- Date: December 31, 2004
- Season: 2004
- Stadium: Sun Bowl
- Location: El Paso, Texas
- Referee: Gerard McGinn (Big East)
- Attendance: 51,288
- Payout: US$1.5 million per team

United States TV coverage
- Network: CBS
- Announcers: Verne Lundquist (play-by-play) Todd Blackledge (analyst) Tracy Wolfson (sidelines)

= 2004 Sun Bowl =

American college football game

The 2004 Sun Bowl featured the Arizona State Sun Devils, and the Purdue Boilermakers. Sponsored by the Vitalis brand of hair tonic made by Bristol-Myers, the game was officially known as the Vitalis Sun Bowl. It was the 71st Sun Bowl.

Arizona State's place kicker, Jessie Ainsworth kicked a 22-yard field goal in the first quarter to give the Sun Devils a 3-0 lead. Arizona State's running back, Preston Jones was tackled in the end zone by Purdue's Brandon Villareal, for a safety, putting Purdue on the board 3-2. The defenses held, and that score held up in the locker room.
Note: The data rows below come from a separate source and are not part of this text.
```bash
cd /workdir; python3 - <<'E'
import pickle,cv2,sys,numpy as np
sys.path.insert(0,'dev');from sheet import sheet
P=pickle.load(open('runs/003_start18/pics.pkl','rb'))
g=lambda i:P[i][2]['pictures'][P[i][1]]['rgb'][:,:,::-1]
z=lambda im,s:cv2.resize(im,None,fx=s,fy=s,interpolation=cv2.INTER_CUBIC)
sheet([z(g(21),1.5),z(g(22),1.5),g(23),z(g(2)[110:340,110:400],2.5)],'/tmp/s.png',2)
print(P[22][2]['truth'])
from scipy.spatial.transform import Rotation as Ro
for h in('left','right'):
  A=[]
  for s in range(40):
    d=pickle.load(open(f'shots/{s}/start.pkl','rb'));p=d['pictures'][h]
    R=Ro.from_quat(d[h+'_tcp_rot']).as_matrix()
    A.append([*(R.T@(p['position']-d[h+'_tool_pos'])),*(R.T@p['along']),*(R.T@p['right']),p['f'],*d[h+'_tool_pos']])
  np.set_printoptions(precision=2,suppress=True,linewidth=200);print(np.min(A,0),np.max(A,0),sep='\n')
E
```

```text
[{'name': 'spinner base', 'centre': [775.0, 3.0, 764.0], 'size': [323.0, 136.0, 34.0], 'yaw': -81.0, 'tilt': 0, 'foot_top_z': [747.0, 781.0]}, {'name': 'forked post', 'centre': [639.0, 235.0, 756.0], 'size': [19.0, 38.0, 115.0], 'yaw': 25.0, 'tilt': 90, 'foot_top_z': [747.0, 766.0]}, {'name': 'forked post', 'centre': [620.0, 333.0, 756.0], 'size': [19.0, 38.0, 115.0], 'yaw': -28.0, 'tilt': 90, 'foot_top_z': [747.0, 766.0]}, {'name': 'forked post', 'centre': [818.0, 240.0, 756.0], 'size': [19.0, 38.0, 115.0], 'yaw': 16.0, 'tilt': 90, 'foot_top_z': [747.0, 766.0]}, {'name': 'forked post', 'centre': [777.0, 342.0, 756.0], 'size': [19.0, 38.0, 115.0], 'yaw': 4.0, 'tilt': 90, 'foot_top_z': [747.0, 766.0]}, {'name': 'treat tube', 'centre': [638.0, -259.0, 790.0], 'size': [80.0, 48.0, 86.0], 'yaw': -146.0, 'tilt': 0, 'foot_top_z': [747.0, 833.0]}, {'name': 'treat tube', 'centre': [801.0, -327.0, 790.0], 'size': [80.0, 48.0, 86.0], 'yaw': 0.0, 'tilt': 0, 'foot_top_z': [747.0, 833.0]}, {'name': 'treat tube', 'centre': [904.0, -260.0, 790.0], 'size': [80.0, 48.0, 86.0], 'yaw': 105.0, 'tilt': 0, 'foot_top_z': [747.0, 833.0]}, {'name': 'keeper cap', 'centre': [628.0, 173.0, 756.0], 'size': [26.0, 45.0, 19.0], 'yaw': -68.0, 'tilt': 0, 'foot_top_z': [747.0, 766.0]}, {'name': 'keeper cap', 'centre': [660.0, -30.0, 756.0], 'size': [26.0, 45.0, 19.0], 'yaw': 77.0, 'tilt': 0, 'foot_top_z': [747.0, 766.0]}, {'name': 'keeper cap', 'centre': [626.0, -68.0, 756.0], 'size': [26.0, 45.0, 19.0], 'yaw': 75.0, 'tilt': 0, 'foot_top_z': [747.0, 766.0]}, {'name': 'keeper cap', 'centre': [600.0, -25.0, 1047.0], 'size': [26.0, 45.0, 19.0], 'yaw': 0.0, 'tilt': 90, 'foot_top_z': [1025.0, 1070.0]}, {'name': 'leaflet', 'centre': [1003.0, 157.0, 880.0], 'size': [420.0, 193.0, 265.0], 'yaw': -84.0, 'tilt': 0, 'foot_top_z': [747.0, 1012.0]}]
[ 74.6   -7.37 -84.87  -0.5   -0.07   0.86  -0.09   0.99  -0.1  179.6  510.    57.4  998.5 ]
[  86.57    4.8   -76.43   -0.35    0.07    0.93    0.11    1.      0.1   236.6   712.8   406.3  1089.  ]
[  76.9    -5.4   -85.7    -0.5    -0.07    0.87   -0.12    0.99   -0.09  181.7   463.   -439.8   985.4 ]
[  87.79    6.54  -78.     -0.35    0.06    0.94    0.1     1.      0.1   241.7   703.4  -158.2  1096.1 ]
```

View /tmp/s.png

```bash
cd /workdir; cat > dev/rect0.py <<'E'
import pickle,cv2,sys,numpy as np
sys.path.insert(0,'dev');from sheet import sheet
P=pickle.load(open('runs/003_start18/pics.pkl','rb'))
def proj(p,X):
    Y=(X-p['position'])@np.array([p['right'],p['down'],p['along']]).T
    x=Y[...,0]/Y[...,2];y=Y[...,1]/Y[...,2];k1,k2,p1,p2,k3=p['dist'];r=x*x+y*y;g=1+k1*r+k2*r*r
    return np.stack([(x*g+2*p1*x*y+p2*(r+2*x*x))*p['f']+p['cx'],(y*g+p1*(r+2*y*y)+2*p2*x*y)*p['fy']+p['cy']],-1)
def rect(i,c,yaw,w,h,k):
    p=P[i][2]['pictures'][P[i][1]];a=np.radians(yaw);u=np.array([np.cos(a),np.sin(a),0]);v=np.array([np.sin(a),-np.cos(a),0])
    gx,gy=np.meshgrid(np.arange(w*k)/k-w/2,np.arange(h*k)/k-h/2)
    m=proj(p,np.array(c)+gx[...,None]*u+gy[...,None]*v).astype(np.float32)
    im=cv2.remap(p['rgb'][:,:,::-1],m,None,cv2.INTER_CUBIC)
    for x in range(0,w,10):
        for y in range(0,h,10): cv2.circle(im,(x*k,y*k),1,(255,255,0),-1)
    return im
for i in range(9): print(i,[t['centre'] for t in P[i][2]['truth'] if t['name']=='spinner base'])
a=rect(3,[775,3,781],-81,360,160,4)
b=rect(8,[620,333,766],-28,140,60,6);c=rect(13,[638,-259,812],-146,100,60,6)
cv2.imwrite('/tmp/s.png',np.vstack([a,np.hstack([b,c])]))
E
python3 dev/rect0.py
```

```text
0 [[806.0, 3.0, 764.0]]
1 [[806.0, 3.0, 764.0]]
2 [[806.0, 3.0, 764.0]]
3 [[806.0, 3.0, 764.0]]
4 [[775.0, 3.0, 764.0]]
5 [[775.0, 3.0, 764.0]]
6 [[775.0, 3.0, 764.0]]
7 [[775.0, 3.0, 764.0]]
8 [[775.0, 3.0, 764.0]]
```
In the third quarter, Purdue's Kyle Orton connected with wide receiver Brian Hare for a long 80-yard touchdown pass to give Purdue a 9-3 lead. Arizona State quarterback, Sam Keller found Derek Hagan in the end zone for a 27-yard touchdown to put Arizona State back on top 10-9. He finished the game with 370 yards passing.

Early in the fourth quarter, Orton found all-American Taylor Stubblefield for a 5-yard touchdown pass, reclaiming the lead for Purdue, 16-10. Arizona State moved the ball on their ensuing drive, but it stalled, and they had to settle for a field goal. Ainsworth connected on a 34-yard field goal, trimming the margin to 16-13. Keller later threw to Rudy Burgess for a 41-yard touchdown, giving ASU a 20-16 lead.

Purdue reclaimed the lead with a 6-yard touchdown pass from Orton to Charles Davis giving them a 23-20 lead. Sam Keller's final touchdown to Rudy Burgess proved to be the game winner, as ASU held off Purdue by a 27-23 margin.

Grammy-winning Texas band Los Lonely Boys performed at halftime.